The Truthful Art — Methods of Encoding & Exploring Data (Ch. 5&6)
When reading these chapters, I could not help but wonder — if choosing the right method of encoding the data is crucial to effectively interpreting a visualization, then why do so many people use pie charts? It felt like the most commonly referenced chart type in grade school, and it still seems to be a go-to in annual reports and professional presentations. Though perhaps I should not be so quick to judge or dismiss the pizza-shaped art form. One of the major takeaways from this chapter is that there are appropriate uses for all methods of encoding data, depending on the goal of the visualization. And a pie chart, comparing two amounts, can be reasonably effective at demonstrating a comparison.
I was somewhat surprised to read the criticism of radar charts. Particularly because they are increasingly trendy as a way for “stat nerd” sports fans or writers to present information about players. It’s most often see when comparing players before the NFL draft. Top players are invited to a scouting combine, performing various feats primarily used to measure different aspects of athleticism (40 yard sprint, standing jump, bench press, etc.). These players are then captured by a radar chart comparing percentiles within each position. Each year I might look through some of these, particularly for Miami players looking to make it to the league. With the initial example used in the book, I completely agree that it was not a particularly useful method of encoding for making comparisons. I feel like it does improve in a more interactive setting, like in the Mockdraftable site.
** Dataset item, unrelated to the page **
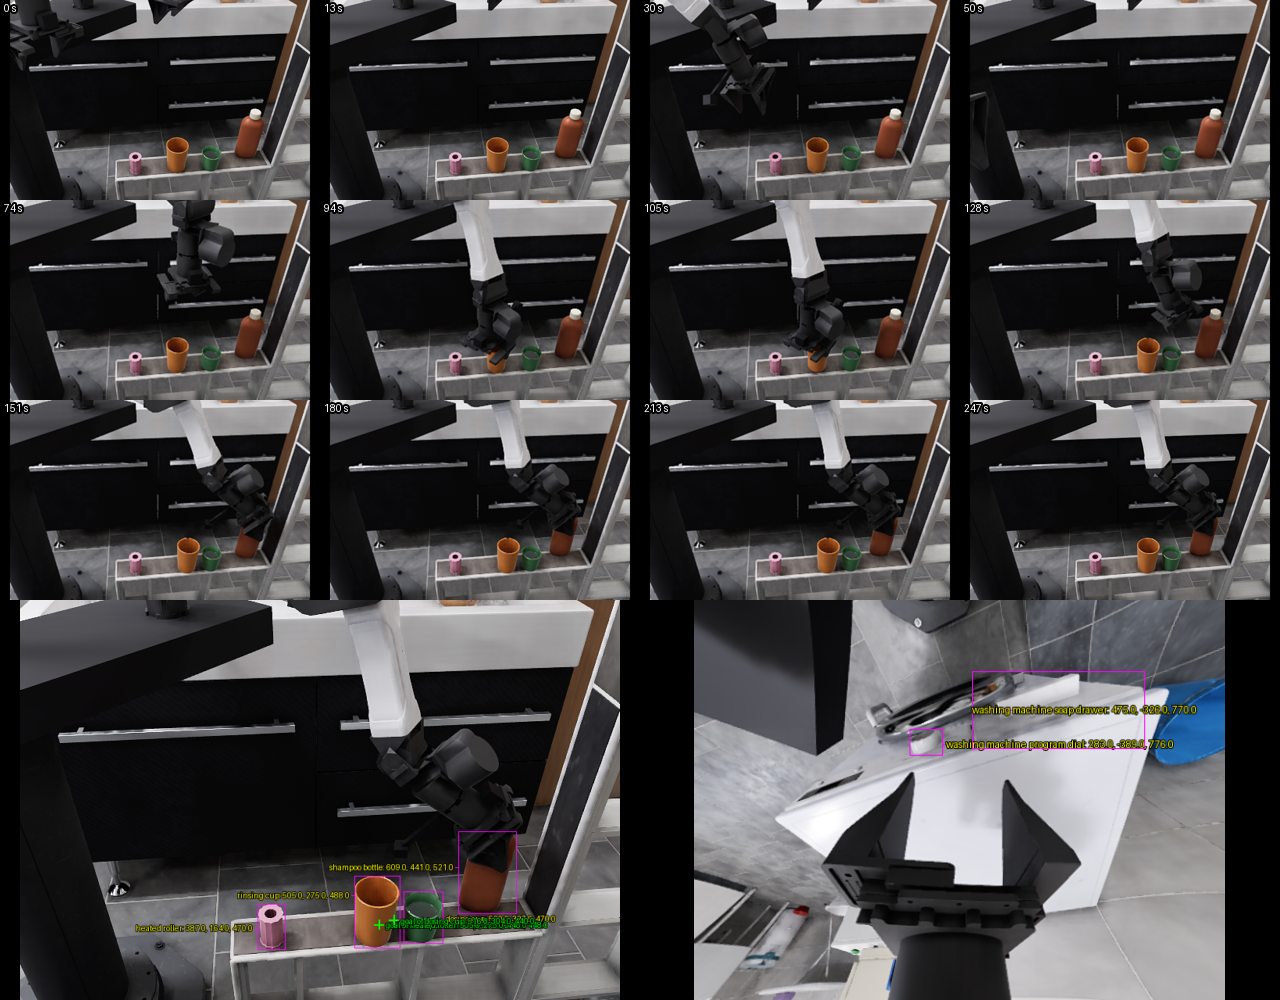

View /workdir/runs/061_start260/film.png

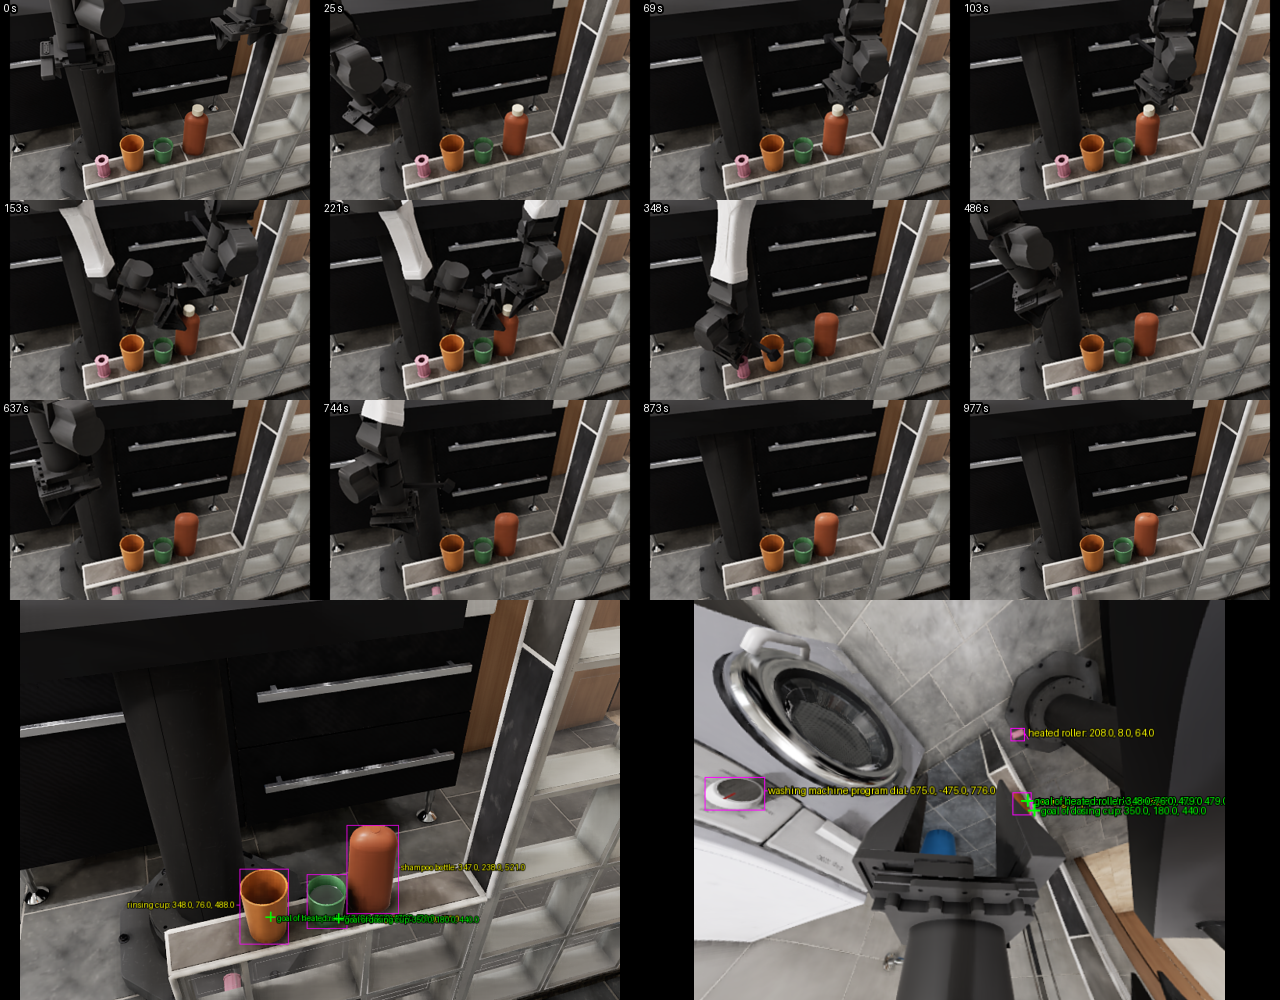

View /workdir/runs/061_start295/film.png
As someone who has (mostly) successfully navigated a graduate program in statistical modeling, I’m more than familiar with the premises of exploratory data analysis. It is common nature to run descriptive statistics on a dataset as the first order of business. I actually tend to do it twice: once to check for quirks or obvious outliers (a distorted mean or range, for example), and a second time after data cleaning to get a sense of the data with which I am working. And I occasionally will plot out a histogram or scatter plot before doing anything else. But this chapter has me reconsidering why I don’t do it every time. For one, I think it makes it easier to catch outliers that don’t show up in a normal list of descriptive statistics (though R does have some good functionality for determining outliers, you just have to be step outside the boundaries of base R packages). Using some of the tools we are learning in class (e.g, iNZight) is something I will likely start incorporating into my routine when approaching new datasets.